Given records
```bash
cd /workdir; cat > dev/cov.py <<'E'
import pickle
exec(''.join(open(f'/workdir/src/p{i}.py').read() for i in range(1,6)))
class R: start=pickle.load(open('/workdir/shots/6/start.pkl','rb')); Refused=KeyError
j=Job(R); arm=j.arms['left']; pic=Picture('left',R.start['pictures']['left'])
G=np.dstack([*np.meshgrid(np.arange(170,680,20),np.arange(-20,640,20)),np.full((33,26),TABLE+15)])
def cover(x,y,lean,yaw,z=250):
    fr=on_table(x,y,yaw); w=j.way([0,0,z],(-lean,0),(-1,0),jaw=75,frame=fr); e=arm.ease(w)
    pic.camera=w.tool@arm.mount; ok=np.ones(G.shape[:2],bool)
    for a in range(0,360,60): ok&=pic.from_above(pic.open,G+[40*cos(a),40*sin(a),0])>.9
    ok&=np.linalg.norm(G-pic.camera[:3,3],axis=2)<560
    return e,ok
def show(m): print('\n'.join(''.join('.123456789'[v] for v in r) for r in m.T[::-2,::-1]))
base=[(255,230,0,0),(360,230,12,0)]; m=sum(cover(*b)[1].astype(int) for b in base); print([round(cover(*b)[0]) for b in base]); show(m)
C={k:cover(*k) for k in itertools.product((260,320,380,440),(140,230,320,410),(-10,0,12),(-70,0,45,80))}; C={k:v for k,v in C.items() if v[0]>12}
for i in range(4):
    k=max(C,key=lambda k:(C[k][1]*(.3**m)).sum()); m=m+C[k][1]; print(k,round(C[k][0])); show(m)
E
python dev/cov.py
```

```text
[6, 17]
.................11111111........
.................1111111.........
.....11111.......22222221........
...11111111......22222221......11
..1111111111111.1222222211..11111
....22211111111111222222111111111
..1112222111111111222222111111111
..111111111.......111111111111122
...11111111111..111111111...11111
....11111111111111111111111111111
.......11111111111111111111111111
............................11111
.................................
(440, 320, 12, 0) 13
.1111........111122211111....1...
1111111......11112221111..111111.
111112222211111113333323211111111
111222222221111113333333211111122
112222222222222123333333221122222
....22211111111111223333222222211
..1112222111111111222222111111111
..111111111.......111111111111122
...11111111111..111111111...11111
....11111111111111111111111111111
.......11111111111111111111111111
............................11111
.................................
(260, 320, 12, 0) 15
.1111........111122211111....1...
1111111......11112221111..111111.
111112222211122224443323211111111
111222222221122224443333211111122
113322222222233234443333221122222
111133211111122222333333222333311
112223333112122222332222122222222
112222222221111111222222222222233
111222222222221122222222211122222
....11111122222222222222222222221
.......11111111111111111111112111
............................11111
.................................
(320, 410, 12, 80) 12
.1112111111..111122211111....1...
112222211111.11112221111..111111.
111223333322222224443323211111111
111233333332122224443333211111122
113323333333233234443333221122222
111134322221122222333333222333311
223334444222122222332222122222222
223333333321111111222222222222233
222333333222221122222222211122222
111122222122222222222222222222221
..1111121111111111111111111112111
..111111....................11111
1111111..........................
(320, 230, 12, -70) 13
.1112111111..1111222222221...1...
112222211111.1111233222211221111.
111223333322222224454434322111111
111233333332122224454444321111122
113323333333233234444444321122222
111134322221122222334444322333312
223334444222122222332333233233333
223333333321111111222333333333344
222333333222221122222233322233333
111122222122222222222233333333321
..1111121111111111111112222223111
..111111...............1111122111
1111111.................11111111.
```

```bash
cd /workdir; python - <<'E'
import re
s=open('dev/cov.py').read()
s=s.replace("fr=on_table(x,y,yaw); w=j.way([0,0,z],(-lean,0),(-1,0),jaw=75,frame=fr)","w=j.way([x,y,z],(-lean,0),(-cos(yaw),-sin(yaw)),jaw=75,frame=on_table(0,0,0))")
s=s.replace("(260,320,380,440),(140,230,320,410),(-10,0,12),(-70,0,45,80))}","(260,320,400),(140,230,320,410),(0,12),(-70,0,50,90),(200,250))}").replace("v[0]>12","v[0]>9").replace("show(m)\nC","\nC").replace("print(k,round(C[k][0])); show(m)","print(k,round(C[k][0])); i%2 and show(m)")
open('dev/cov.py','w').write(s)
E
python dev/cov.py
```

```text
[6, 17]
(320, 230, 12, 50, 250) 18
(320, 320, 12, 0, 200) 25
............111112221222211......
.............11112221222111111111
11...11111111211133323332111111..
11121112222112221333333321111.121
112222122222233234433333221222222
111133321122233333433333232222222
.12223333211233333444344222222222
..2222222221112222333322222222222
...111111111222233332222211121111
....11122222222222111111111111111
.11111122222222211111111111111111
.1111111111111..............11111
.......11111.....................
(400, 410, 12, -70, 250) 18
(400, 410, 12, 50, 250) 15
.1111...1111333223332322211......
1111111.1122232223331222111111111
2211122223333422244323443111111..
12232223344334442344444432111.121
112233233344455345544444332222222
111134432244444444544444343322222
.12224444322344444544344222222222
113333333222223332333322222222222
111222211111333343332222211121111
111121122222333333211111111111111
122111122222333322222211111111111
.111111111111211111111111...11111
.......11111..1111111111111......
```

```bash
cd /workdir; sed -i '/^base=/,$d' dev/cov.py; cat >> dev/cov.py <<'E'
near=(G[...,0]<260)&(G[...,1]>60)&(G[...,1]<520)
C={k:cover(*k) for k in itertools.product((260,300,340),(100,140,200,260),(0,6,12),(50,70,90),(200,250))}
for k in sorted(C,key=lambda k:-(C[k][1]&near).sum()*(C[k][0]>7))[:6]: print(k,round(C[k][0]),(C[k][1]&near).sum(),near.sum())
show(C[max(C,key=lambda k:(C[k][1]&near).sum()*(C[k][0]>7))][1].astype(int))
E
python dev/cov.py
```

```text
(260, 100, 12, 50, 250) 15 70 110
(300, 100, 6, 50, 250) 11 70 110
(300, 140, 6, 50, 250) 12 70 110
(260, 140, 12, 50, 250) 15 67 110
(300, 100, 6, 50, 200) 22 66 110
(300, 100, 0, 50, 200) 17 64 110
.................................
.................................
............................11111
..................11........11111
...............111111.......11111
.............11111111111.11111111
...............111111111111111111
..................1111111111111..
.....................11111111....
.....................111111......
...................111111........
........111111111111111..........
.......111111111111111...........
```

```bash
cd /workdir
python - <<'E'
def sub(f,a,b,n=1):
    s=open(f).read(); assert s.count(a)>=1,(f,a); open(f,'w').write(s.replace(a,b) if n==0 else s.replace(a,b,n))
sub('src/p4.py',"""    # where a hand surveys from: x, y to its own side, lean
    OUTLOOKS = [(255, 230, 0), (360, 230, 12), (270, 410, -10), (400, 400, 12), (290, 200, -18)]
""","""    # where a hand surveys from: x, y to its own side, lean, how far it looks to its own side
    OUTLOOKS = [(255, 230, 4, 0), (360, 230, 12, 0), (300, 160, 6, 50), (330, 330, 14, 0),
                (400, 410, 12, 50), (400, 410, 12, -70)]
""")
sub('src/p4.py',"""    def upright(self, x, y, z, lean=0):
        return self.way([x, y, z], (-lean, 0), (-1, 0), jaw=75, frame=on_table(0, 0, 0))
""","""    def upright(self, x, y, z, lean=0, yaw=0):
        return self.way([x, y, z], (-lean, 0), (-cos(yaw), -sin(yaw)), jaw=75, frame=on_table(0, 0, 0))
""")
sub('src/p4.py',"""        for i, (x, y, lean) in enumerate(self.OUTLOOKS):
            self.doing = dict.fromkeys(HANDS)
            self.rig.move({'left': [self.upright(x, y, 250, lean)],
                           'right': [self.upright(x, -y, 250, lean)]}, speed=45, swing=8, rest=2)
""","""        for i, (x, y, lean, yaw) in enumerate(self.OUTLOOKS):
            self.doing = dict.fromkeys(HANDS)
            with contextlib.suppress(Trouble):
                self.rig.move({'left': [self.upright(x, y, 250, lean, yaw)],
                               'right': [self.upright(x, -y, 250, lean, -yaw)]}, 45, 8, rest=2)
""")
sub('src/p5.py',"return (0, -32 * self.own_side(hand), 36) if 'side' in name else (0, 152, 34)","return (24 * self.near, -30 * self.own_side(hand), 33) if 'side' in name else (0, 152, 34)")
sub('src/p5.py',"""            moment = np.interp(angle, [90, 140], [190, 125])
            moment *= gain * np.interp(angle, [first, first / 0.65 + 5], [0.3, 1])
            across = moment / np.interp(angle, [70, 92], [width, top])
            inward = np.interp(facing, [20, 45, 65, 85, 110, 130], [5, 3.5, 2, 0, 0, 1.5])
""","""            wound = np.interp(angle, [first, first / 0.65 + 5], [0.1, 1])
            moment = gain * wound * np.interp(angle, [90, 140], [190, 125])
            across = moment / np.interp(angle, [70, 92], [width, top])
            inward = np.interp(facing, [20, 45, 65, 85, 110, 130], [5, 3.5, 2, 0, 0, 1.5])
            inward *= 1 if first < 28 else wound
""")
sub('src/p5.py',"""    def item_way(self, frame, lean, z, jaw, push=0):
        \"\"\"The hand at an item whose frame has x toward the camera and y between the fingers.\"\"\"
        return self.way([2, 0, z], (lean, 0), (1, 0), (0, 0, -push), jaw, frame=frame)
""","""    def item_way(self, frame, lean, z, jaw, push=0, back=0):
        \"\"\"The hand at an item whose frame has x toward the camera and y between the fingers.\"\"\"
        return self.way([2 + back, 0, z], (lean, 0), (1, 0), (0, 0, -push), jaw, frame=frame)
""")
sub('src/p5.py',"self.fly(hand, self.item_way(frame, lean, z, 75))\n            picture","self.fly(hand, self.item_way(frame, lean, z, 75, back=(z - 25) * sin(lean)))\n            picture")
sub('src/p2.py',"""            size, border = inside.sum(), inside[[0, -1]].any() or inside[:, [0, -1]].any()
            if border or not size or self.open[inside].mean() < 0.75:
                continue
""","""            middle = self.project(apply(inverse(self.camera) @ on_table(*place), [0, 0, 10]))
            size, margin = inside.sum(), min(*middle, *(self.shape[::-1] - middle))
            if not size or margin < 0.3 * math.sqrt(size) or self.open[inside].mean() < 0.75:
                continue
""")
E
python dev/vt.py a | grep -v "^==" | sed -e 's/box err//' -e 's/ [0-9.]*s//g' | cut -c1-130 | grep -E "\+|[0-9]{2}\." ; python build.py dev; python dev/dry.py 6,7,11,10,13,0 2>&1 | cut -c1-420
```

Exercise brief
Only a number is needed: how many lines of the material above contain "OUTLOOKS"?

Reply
4